I’ll never forget the episode about a grocery store clerk and her dog who travelled the back roads of the American midwest for years, searching for the remains of a stranger’s children.

Without Fail

Lots of podcasts that are supposedly about failure just skate along the surface (like the way they used to tell you to turn that stupid interview question “What’s your worst quality?” into an opportunity to describe a superpower. Ugh. I know, I know. I did it too).

But the Without Fail podcast from Alex Blumberg, the man behind Gimlet (yup, again) has been a go-to for me, partly because the guests on this show dive pretty deep into their defeats.

Three episodes to begin with: Hollywood Producer Nina Jacobson, and Nashville country music star Shane McNally on coming out, and early YouTube beauty influencer Michelle Phan.

The Happiness Lab

In The Happiness Lab, Yale professor Dr. Laurie Santos considers the latest psychological research to uncover what our brains tell us will make us happy, versus what really does.
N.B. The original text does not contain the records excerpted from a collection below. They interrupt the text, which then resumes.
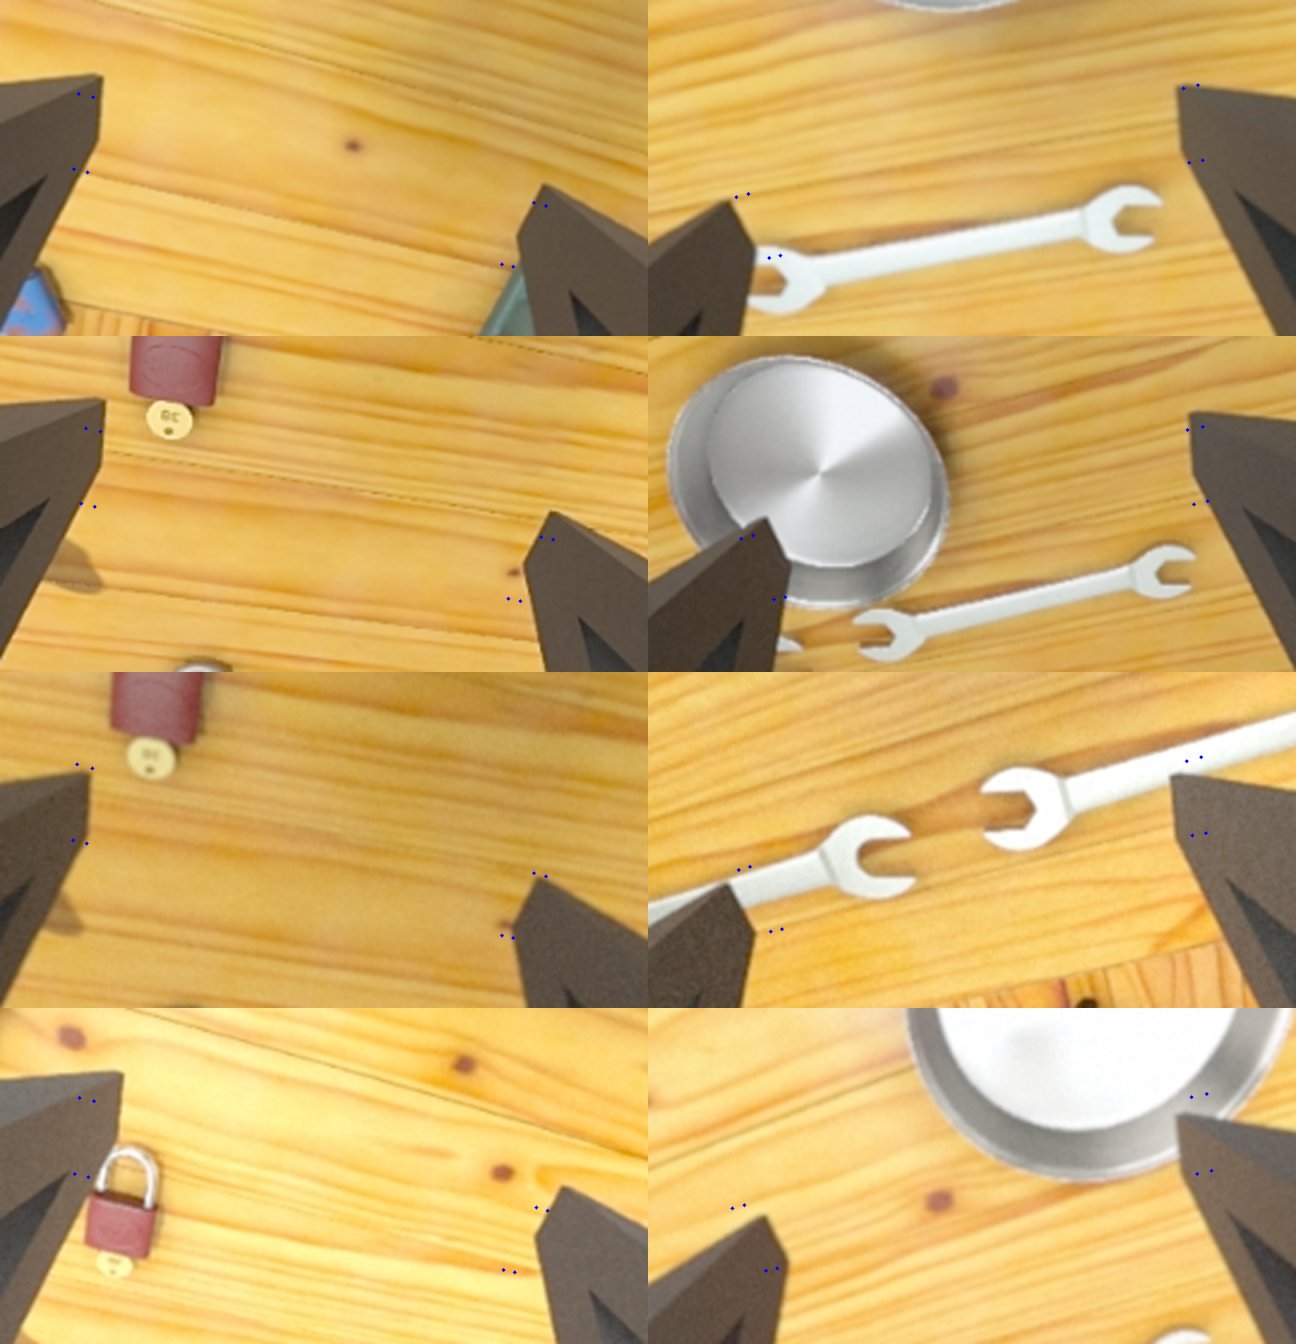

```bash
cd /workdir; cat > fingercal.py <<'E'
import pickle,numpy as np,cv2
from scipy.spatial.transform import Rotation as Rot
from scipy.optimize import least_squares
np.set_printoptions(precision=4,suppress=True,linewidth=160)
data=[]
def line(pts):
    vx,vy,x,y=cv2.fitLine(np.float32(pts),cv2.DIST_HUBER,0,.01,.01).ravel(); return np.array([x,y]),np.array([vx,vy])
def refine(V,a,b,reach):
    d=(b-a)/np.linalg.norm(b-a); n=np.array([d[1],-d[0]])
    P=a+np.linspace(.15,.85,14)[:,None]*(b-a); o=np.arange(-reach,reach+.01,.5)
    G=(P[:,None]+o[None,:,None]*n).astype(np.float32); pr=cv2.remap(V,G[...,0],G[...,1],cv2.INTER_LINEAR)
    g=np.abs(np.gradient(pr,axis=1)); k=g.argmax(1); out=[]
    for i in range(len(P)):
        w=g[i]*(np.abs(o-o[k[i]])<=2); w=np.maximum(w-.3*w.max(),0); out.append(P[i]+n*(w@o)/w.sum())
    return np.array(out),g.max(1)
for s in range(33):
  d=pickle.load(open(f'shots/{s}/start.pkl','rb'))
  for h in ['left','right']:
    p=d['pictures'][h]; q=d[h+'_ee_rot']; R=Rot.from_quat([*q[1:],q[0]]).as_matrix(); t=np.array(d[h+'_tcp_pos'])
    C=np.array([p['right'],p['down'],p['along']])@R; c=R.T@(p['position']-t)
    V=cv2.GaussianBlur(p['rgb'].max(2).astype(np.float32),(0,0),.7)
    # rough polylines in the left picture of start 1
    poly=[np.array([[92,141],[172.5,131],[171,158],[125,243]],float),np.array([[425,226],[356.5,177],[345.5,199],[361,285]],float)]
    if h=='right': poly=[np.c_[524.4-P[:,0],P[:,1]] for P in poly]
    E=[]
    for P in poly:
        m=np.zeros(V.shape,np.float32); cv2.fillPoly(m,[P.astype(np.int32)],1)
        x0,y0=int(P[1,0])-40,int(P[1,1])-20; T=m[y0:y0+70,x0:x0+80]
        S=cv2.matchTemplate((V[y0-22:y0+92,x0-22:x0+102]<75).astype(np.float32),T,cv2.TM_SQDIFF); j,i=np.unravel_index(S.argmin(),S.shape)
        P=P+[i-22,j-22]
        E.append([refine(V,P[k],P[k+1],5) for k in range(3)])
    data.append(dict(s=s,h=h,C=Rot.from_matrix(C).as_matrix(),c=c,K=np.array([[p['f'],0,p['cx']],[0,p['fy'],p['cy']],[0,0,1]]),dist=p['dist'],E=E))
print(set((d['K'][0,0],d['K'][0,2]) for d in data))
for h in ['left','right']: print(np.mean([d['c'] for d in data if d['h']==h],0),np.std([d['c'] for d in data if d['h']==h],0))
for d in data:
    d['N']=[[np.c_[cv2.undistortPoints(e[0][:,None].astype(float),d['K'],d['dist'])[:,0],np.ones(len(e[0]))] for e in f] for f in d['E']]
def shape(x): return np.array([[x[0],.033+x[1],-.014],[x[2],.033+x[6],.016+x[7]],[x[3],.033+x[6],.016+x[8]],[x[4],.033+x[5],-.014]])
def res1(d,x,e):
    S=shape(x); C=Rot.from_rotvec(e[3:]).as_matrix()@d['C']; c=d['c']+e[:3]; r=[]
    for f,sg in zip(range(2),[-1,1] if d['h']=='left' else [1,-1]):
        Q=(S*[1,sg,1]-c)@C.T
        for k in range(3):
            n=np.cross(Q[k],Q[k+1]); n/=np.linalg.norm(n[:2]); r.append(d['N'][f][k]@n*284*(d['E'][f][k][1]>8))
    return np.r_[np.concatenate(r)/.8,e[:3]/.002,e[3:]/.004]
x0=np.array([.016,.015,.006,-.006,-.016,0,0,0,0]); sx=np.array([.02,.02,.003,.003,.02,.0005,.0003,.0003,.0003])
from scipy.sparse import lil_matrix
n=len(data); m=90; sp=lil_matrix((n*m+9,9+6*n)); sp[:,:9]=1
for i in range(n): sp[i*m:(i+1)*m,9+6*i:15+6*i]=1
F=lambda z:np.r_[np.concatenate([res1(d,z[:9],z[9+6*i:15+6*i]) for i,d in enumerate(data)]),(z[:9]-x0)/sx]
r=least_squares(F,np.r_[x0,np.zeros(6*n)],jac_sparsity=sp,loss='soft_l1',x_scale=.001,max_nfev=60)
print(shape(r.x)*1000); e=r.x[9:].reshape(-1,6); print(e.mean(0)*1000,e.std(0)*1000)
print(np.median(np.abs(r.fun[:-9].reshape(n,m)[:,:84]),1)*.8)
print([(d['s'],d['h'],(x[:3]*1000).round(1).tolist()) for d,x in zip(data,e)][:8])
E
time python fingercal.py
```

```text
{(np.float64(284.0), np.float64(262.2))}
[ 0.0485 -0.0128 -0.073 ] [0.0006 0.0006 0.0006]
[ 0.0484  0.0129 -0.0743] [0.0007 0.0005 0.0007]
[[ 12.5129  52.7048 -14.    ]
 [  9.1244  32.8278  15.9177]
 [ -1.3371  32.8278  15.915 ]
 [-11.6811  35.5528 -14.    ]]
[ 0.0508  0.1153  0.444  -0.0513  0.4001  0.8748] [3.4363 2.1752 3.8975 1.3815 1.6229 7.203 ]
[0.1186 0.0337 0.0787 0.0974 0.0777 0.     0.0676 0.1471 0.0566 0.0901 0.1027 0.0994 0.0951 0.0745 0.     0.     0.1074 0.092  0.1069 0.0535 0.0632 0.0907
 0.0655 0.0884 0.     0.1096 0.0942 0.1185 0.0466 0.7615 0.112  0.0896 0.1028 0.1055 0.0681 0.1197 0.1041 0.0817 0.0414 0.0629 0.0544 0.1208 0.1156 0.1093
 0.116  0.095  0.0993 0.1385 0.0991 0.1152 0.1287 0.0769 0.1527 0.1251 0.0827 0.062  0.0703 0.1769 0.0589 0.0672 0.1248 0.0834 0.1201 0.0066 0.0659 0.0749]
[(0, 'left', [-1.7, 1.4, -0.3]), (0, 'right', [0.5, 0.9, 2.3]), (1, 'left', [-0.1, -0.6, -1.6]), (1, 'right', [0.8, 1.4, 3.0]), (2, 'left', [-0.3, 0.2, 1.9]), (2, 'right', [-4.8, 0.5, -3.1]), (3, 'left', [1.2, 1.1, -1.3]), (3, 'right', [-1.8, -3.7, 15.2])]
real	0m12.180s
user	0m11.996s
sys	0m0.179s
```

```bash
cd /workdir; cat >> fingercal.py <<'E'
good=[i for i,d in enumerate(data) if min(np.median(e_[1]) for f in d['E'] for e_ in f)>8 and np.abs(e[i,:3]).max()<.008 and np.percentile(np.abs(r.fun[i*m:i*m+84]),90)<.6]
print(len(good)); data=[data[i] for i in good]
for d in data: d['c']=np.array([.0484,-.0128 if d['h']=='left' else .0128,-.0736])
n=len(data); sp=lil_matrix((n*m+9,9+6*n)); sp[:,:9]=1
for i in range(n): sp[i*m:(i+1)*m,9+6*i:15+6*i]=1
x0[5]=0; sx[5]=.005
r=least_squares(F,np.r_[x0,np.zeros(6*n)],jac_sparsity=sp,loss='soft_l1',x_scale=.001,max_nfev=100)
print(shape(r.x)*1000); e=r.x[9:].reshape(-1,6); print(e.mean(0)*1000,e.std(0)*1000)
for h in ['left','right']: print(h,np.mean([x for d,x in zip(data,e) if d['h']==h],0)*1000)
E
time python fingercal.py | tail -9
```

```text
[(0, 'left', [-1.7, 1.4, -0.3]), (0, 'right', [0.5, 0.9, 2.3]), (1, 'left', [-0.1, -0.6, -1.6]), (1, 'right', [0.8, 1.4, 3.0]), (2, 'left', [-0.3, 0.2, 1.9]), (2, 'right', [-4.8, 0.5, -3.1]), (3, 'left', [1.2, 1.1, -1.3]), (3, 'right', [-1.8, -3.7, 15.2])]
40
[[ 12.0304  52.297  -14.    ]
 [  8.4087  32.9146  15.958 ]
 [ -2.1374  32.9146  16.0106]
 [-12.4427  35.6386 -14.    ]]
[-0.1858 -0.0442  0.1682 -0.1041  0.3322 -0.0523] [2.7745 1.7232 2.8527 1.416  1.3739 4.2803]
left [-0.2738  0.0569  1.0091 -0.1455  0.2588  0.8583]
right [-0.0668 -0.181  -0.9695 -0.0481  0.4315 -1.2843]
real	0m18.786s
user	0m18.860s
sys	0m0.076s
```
Short, easy listens with immediate takeaways to better your days. Who can’t use a little of that?

Two episodes that seem particularly resonant in Covid times: The Power of a Made Up Ritual shows the profound effects of marking a change or a loss—even if there’s no existing mechanism to do so, and Beat Your Isolation Loneliness (no explanation necessary).

My particular favourite is For Whom the Alarm Clock Tolls, which offers several ideas for finding bits of time to reclaim for ourselves and the things that we care about.

Hey, I feel better already.

Look at that! I whole list of podcasts and not a writing show among them.